To establish the dose-response relationship for the effect on intraocular pressure (IOP) and side effects during long-term treatment of patients with ocular hypertension with the prostaglandin F2 alpha (PGF2 alpha) analog PhXA41.

A three-center, randomized, double-masked study where IOP, conjunctival hyperemia, and ocular irritation were followed during a 1-month twice-daily treatment with placebo or 35, 60, or 115 micrograms/ml PhXA41 in 60 patients with ocular hypertension, primary open-angle glaucoma, or capsular glaucoma.

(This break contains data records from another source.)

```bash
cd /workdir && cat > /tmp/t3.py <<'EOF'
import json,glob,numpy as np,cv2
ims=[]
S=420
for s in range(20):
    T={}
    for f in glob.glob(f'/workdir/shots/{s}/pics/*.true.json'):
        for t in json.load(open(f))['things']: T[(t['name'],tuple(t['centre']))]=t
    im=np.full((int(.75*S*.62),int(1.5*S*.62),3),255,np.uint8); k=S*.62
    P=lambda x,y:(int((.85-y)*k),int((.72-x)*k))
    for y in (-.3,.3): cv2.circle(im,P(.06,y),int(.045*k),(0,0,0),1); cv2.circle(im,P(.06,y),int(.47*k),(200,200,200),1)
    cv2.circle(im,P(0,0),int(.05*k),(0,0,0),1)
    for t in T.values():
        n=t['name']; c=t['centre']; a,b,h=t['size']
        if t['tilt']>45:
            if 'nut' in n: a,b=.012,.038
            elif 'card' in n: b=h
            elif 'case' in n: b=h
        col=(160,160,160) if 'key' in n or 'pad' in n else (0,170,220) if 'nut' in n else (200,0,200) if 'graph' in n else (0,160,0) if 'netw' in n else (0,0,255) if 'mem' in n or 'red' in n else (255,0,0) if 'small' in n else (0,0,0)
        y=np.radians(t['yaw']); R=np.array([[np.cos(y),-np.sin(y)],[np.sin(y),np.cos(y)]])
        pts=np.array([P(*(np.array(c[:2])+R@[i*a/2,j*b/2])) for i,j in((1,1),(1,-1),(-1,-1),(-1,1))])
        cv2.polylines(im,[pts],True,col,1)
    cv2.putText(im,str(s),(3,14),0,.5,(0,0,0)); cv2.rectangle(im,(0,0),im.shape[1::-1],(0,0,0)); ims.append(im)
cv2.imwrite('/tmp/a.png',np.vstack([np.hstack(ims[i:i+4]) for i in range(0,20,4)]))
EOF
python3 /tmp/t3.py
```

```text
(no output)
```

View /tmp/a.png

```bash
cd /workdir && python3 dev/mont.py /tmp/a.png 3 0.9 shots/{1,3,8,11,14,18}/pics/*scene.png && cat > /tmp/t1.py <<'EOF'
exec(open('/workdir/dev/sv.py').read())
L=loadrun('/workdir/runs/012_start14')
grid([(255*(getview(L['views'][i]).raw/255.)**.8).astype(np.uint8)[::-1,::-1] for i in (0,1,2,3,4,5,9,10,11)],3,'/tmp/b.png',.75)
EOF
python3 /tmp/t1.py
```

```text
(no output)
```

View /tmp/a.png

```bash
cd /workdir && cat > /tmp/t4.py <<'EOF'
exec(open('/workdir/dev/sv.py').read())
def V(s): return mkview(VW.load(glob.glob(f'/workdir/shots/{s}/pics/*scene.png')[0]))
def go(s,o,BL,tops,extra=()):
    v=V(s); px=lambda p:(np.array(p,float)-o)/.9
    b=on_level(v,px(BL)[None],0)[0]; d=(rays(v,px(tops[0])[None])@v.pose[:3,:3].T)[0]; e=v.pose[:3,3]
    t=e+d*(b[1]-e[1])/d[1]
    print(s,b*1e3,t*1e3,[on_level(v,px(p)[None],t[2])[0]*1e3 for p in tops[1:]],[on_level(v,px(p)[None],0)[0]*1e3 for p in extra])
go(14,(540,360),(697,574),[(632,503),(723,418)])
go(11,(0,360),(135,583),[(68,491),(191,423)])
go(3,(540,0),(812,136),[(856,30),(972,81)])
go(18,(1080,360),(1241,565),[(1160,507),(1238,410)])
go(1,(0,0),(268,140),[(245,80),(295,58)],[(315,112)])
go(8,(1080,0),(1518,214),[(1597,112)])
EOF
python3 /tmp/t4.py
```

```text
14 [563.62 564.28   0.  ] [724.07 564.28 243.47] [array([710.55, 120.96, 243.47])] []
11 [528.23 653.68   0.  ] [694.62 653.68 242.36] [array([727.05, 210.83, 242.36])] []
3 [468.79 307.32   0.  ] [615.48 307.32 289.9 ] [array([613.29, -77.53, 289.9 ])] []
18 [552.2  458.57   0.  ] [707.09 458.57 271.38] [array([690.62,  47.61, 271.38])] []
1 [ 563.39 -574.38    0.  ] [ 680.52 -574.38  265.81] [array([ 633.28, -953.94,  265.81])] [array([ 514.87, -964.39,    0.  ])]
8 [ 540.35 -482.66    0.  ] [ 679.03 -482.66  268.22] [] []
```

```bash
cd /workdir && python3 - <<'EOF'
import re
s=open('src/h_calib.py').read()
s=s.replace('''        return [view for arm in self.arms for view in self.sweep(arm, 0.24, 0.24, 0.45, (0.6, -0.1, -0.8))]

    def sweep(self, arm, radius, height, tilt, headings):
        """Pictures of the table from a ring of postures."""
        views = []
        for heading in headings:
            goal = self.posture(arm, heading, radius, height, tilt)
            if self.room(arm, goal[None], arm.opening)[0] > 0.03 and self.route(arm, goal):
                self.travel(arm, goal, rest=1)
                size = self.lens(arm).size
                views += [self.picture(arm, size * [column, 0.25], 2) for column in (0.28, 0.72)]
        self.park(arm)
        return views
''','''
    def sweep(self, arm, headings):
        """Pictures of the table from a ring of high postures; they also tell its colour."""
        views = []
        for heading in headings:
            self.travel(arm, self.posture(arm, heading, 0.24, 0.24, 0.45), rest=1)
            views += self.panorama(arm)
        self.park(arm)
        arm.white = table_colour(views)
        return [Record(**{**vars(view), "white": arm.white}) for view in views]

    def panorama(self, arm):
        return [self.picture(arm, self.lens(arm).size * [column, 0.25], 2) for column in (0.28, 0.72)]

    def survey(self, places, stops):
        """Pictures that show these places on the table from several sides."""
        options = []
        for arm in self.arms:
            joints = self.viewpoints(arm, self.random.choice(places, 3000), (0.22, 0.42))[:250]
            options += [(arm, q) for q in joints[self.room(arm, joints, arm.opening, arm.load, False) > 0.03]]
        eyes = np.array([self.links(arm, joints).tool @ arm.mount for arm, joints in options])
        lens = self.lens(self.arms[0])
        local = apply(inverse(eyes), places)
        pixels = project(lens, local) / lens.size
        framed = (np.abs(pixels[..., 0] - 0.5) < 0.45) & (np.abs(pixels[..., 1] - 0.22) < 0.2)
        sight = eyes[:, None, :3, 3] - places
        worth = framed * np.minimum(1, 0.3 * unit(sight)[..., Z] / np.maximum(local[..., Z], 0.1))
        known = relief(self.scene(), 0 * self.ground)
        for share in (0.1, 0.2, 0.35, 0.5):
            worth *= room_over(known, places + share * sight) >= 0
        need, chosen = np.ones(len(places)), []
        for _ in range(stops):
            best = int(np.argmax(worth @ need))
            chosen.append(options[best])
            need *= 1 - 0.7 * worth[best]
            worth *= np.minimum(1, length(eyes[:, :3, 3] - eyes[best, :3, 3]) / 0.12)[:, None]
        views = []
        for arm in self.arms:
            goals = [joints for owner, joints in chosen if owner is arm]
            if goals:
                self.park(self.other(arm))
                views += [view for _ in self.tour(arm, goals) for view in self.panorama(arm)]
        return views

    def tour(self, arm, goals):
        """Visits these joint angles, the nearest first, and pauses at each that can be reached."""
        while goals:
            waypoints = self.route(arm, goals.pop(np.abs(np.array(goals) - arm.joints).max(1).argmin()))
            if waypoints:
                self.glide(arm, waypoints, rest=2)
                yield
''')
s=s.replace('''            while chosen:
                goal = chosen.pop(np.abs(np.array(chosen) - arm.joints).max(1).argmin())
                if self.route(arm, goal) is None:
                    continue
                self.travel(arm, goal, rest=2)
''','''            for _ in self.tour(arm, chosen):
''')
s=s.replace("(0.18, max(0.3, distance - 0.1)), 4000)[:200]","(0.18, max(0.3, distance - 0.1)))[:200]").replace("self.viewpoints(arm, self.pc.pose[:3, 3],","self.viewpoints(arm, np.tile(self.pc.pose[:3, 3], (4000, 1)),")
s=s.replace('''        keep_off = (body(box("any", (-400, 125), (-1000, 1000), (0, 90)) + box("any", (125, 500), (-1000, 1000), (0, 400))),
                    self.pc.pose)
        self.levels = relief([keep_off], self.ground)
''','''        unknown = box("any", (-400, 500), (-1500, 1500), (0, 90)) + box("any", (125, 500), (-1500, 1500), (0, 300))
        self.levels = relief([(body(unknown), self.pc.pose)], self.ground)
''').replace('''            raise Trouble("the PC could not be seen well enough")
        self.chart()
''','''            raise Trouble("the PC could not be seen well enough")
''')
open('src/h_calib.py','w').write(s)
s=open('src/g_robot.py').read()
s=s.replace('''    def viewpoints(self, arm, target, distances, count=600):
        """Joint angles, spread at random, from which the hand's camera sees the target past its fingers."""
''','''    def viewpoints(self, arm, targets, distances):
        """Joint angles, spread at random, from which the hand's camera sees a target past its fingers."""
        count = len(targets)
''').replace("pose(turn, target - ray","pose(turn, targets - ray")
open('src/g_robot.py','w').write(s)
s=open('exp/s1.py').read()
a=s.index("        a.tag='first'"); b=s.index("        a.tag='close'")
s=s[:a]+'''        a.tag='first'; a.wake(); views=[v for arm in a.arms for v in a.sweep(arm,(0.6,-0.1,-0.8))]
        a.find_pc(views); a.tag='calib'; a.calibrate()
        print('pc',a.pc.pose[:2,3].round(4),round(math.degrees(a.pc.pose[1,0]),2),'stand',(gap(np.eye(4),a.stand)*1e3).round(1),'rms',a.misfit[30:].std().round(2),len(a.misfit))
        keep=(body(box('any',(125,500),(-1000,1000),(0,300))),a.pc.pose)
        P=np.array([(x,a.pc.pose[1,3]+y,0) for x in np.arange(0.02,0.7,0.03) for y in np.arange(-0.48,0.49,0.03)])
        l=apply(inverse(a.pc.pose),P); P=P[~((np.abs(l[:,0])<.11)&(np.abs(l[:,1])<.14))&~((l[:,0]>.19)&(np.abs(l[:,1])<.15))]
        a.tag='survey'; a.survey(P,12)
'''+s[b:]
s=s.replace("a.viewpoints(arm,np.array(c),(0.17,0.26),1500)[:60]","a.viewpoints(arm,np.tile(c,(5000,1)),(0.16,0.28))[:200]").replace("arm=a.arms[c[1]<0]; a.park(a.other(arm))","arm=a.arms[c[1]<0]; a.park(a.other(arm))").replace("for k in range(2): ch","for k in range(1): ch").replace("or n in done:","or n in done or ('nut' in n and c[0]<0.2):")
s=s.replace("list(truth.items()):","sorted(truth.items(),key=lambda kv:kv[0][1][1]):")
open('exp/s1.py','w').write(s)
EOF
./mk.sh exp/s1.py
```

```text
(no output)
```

The three concentrations of PhXA41 reduced the average IOP between 31% and 38% during the second day of treatment, with only a weak dose-response relationship. The initial effect declined somewhat during the first 2 weeks of treatment but then remained at the same level for the rest of the study, with a pressure reduction of approximately 20% for all three concentrations. On the second day of treatment, mild conjunctival hyperemia could be observed in most treated patients. Nineteen of 45 PhXA41-treated patients, compared with 2 of 15 placebo-treated patients, reported to have mild to moderate ocular irritation. These side effects became less pronounced during the study, and at the end there was little difference in the degree of conjunctival hyperemia between placebo- and drug-treated eyes, and no drug-related ocular irritation was reported with the two lowest concentrations of PhXA41.

It is confirmed that the PGF2 alpha analog PhXA41 is a major improvement with respect to the effect-side effect relationship and that it may become a valuable new agent for the treatment of glaucoma.